In El Pais published an article today which a brief review of ten projects of films that did not go ahead because of the producers. They are all ambitious projects, super risky assumption that its promoters had an enormous success or a total ruin.
But what would have been wonderful to see Kubrick's Napoleon, played by Jack Nicholson, in the battle of Waterloo, surrounded by thousands of extras, something like Barry Lyndon's wonderful but way. Or that Batman in the forties directed by Orson Welles, starring Gregory Peck and the diva Marlene Dietrich as Catwoman, only seven years after the character appeared in his first comic. Not to mention the great (I have no doubt) Genesis Bresson film or subjective (from the point of view of the protagonist) of Hitchcock.
Anyway, we've run out of big jewelry. And which, lest we forget, the film is an expensive art and producers have to seek their profitability above all, what can we do.

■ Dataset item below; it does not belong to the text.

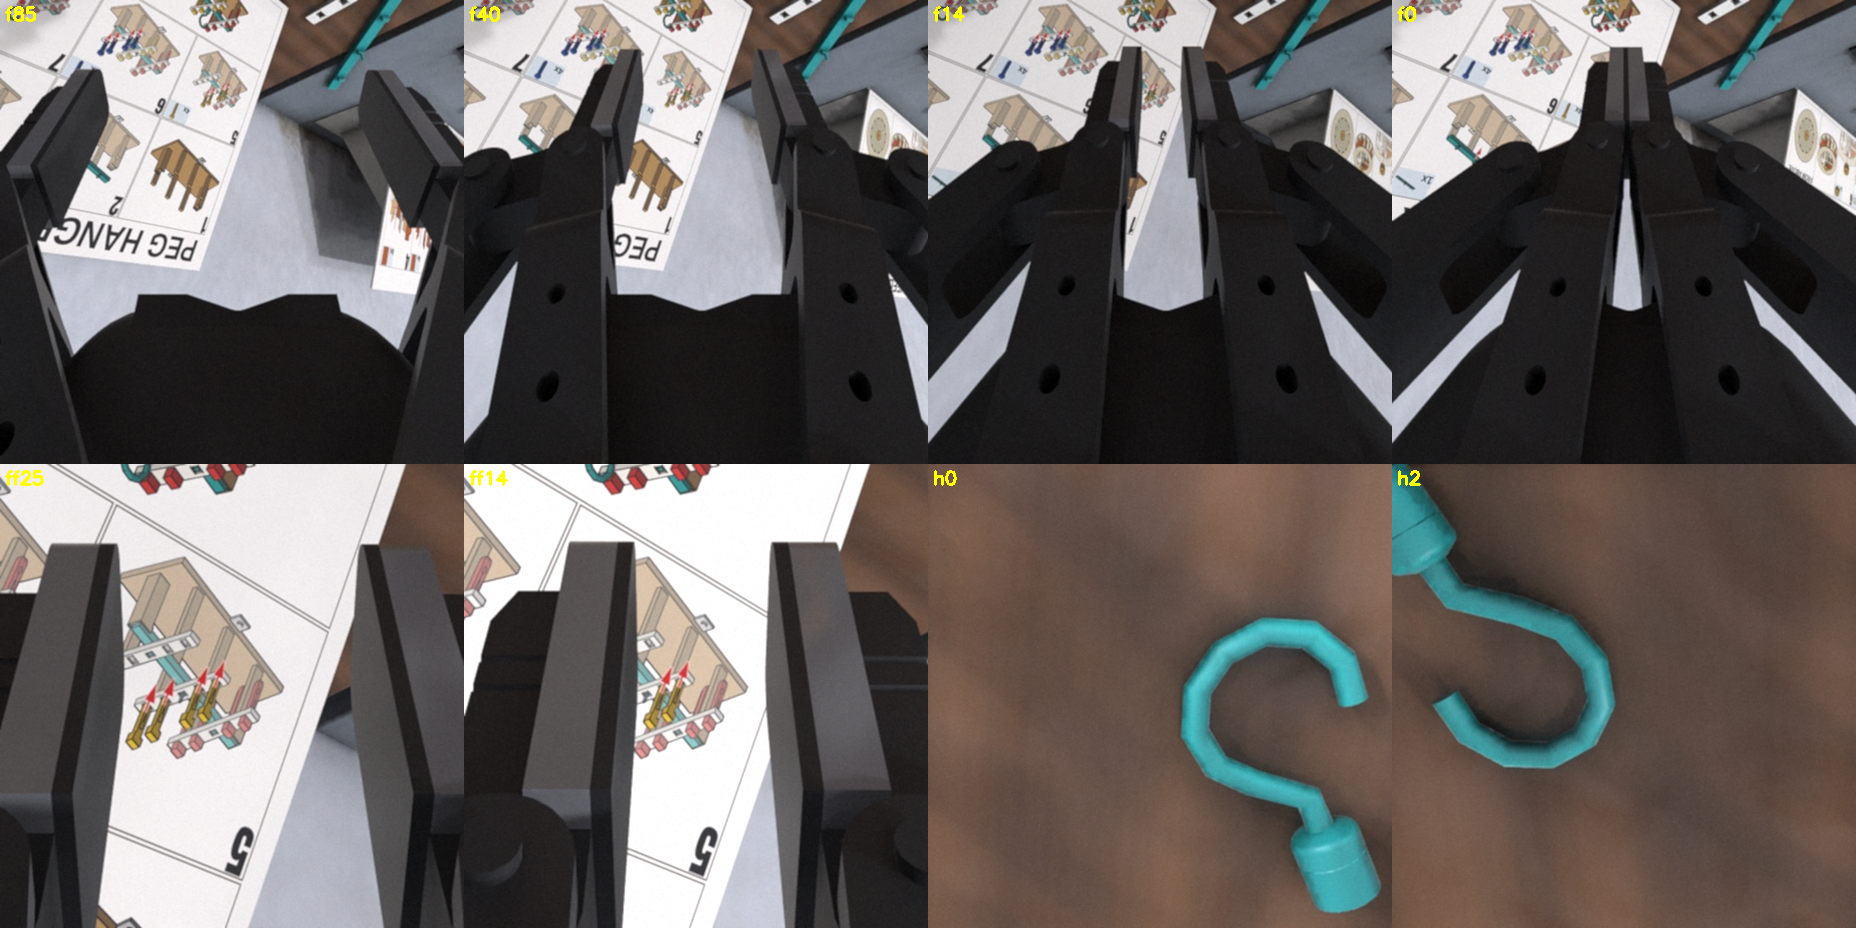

But what would have been wonderful to see Kubrick's Napoleon, played by Jack Nicholson, in the battle of Waterloo, surrounded by thousands of extras, something like Barry Lyndon's wonderful but way. Or that Batman in the forties directed by Orson Welles, starring Gregory Peck and the diva Marlene Dietrich as Catwoman, only seven years after the character appeared in his first comic. Not to mention the great (I have no doubt) Genesis Bresson film or subjective (from the point of view of the protagonist) of Hitchcock.
Anyway, we've run out of big jewelry. And which, lest we forget, the film is an expensive art and producers have to seek their profitability above all, what can we do.